If you are interested I have some pulse and bar photos I can pass on to you!
(Used internally in the BBC, with idents you haven't got.)
My photo collection is not one that many enjoy......
GE
thegeek Founding member
I pulled together a bit of background on all things testcard and teletext a number of years ago:

http://thetvroom.com/features/spotlight-bbc-testcards-part-1.html
http://thetvroom.com/features/spotlight-bbc-testcards-part-2.html

A few updates need to be applied - but it provides some decent general background.

If you are interested I have some pulse and bar photos I can pass on to you!
(Used internally in the BBC, with idents you haven't got.)
My photo collection is not one that many enjoy......

This one was available in CAR right up until the building closed in 2013, and was still occasionally useful for lining up analogue circuits - like tielines around the building:

*
MA
Markymark
Total guesswork, but wonder if TCF was seen as technically dated by this point?

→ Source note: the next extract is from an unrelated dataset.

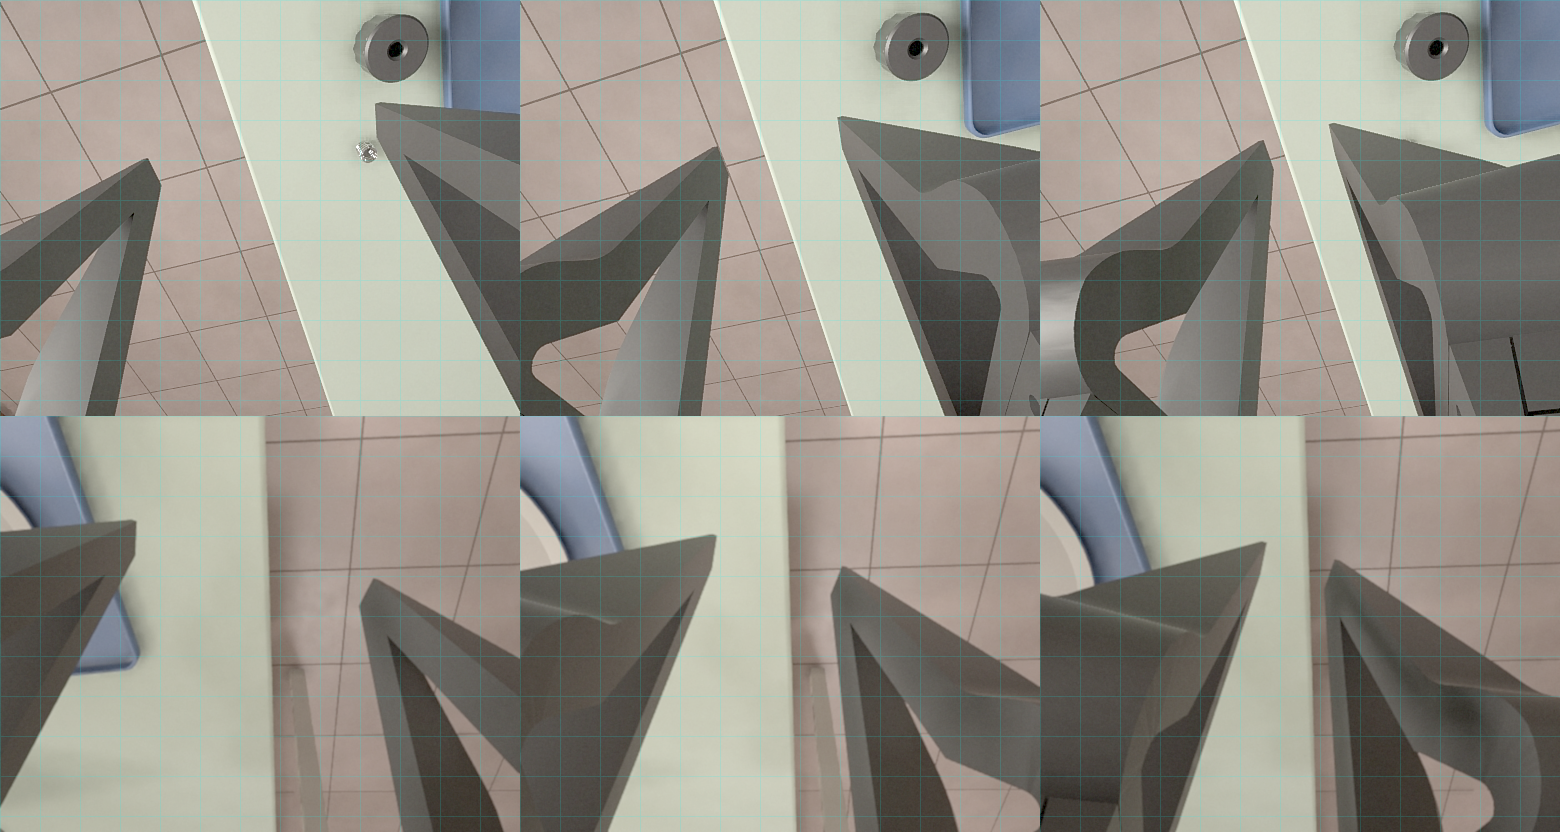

The IBA had adopted the (frankly hideous) ETP1 in about 1980, so it's possible the Beeb considered a switch to something else.


Test cards perform a technical function, that's all, they are not supposed to look nice, bad, artistic, or anything else ! Both TCF and ETP-1 performed the functions they were designed to do. TCF did everything ETP-1 did, and more, notably because it had a circle, and a 'real' picture with flesh tones. It came from a highly maintained slide scanner at TVC. The IBA's TCF (and it's predecessors) originated from slide scanners at the main transmitter sites, that was fine, but it became expensive and impractical, as the stations became un manned. Late 70s, to electronically create TCF was very difficult, and would have required a racks work of RAM. So the IBA produced a cheap to generate test card, ETP-1. I think the Beeb's first electronically generated TCF was 1984 ?
Last edited by Markymark on 27 August 2017 8:11pm - 2 times in total

48 days later

DE
DE88
On 1 January 1996, at the start of its 31st series, Countdown introduced new titles, the blue-and-yellow triangular logo, and the current version of the theme tune (as well as the short-lived "extra intensity" clock music), and also changed the colour of its "wings" set and the fonts for the end credits (to Times New Roman Extra Bold for the names and Futura Condensed for the roles).

However, the old "Pacman" logo was still present above the clock, in the audience area and on the conundrum board. Plus, the captions introducing Richard, Carol, the lexicographer and the special guest, as well as the "End of Part One" and "Part Two" captions, continued to use the old italic serifed font similar to Clarendon Italic.

It remained like this for at least the first two weeks of the series. By the start of the seventh week, on 12 February, the captions had been changed to Times New Roman Extra Bold, and upside-down versions of the triangular logo (Downcount?) had appeared above the clock and in the audience area - but the conundrum board still featured the "Pacman" logo:




This logo had finally been consigned to history by the time of the series finals in late March:



If it seems odd that Richard and Carol were still being introduced by captions at this stage, in fact it continued for almost another two years, until the end of 1997.
SP
Steve in Pudsey
Countdown still give away a teapot designed to look like a version of their set from about 10 years ago though!
NW
nwtv2003
Countdown still give away a teapot designed to look like a version of their set from about 10 years ago though!


The set in question was changed at the end of 2002.

12 days later

OF
OF992
I swear there was a programme that was still using the 1988 BBC logo in 1998/1999. What was it?
Last edited by OF992 on 26 October 2017 10:36am
NJ
Neil Jones Founding member
OF992 posted:
I swear there was a programme that was still using the 1988 logo in 1998/1999. What was it?


Grampian TV adopted the 1989 ITV generic look in, um, 1989 Wink and were still using it in 1998. That what you were thinking of?